By CYRIL TUOHY, managing editor of Risk & Insurance®
The Warren, N.J.-based commercial and personal lines giant Chubb Corp. reported second-quarter net income of $518 million, down from $551 million in the second quarter of 2009. Operating income was $460 million in the second quarter of 2010 compared with $533 million in the second quarter of 2009.
The impact of catastrophes in the second quarter of 2010 was $193 million pretax, compared with $43 million pretax in the second quarter of 2009. The $193 million reflects the impact of numerous storms throughout the United States, the most significant of which was the May hailstorm in Oklahoma.
John D. Finnegan, chairman, president and CEO, said in a statement that catastrophe losses were "unusually high."
"Results were again driven by solid underwriting performance in each of our business units, producing an overall combined ratio excluding catastrophes of 83.5 percent," he added.
Net written premiums for the second quarter of 2010 were $2.9 billion, an increase of 1 percent from $2.8 billion in the second quarter of 2009. Excluding the effect of foreign currency translation, premiums were flat. Premiums declined 1 percent in the United States and increased 11 percent outside the United States, the company also said.
The second-quarter combined loss and expense ratio was 90.4 percent in 2010, compared with 85.9 percent in 2009, with the impact of second-quarter catastrophes accounting for 6.9 percentage points of the combined ratio, compared with 1.5 points in the year-ago quarter, the company also said.
CNA FINANCIAL
CNA, the Chicago-based commercial-lines insurer, posted net income of $283 million, up from $105 million in the year-ago period, the company reported.
For the three months ended June 30, catastrophe losses were $31 million after-tax, compared with losses of $28 million after-tax for the year-ago period. The combined ratio was 89.4 percent, down from 98.1 percent in the year-ago period.
"We are pleased to report our second-quarter results, which include strong P/C underwriting results and solid investment results," said Thomas F. Motamed, chairman and CEO of CNA Financial Corp., in a statement.
The company's specialty segment, which represents 45 percent of the property/casualty unit's net written premiums, delivered particularly strong results in the quarter, Motamed also said.
Second-quarter net income from the specialty lines jumped to $189 million, from $95 million in the year-ago period, the company reported. The specialty-lines unit delivered a combined ratio of 79 percent, up 10.8 points from the year-ago period, the company also reported.
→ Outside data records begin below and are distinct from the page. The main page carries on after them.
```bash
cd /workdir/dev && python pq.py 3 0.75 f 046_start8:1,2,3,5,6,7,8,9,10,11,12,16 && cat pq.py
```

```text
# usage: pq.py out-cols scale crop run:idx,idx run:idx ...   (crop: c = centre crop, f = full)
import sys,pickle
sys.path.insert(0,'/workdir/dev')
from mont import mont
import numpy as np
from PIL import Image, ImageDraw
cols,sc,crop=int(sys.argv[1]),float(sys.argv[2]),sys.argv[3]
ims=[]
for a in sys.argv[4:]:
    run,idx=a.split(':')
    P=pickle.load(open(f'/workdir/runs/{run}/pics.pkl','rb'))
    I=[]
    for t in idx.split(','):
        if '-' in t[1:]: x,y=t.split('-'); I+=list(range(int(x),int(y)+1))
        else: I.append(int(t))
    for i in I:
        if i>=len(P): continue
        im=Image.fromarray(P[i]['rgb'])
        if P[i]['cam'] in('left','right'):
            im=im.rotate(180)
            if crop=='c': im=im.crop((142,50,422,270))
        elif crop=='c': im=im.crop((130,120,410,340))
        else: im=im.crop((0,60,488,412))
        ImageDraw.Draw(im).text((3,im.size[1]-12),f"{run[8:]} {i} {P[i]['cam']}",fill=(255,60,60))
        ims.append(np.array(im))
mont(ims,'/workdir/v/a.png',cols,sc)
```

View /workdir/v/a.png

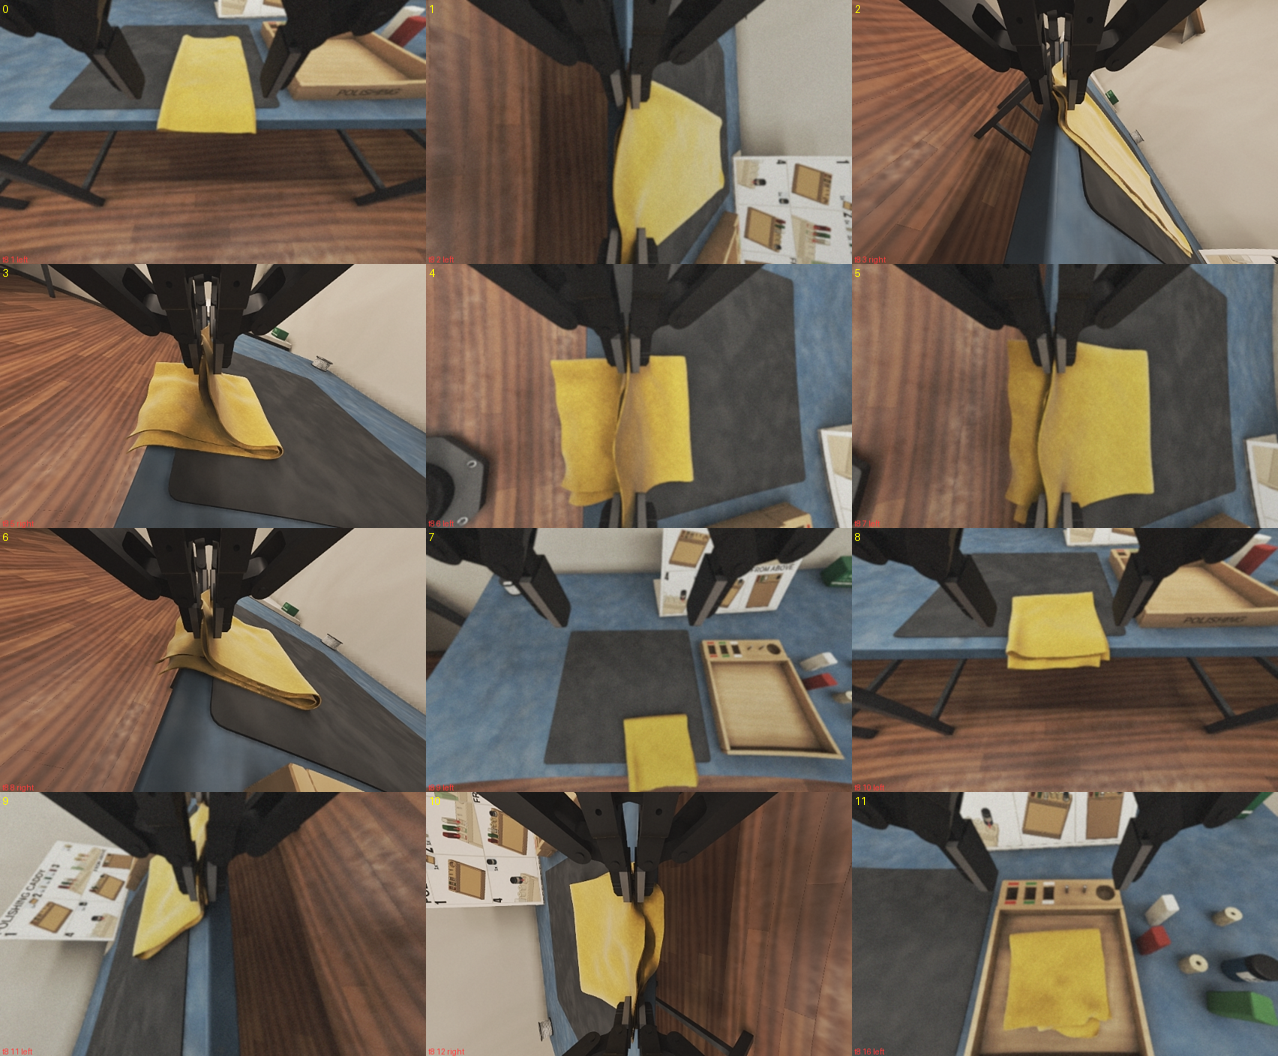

In the company's commercial-lines segment, net income improved $65 million for the three months ended June 30 compared with the year-ago period, due to better investment results, the company said.
Net realized investment results helped boost the commercial-lines unit despite a decrease in operating income due to writing less premium, lower insurance exposures and more competition in the marketplace, the company also said.
TRAVELERS
Hartford, Conn.-based Travelers Companies Inc. reported second-quarter net income of $670 million, down from $740 million in the year-ago period. Travelers' commercial-lines segment took a big hit from "record second-quarter weather losses," from wind, hail storms and flooding, said Jay Fishman, chairman and CEO, in a statement.
Catastrophe losses, net of reinsurance, rose to $439 million in the second quarter, up from $200 million in the year-ago period, the company also reported. Underwriting gains declined to $220 million in the second quarter, from $329 million in the year-ago period, the company also reported.
The decrease in the underwriting gain in the current quarter reflected a GAAP combined ratio of 95.2 percent, compared with 93.2 percent in the prior year quarter, Travelers also reported.
The increase in the combined ratio was driven by a $239 million pretax increase in catastrophe losses, offset by a $123 million pretax increase in net favorable prior year reserve development, the company also said.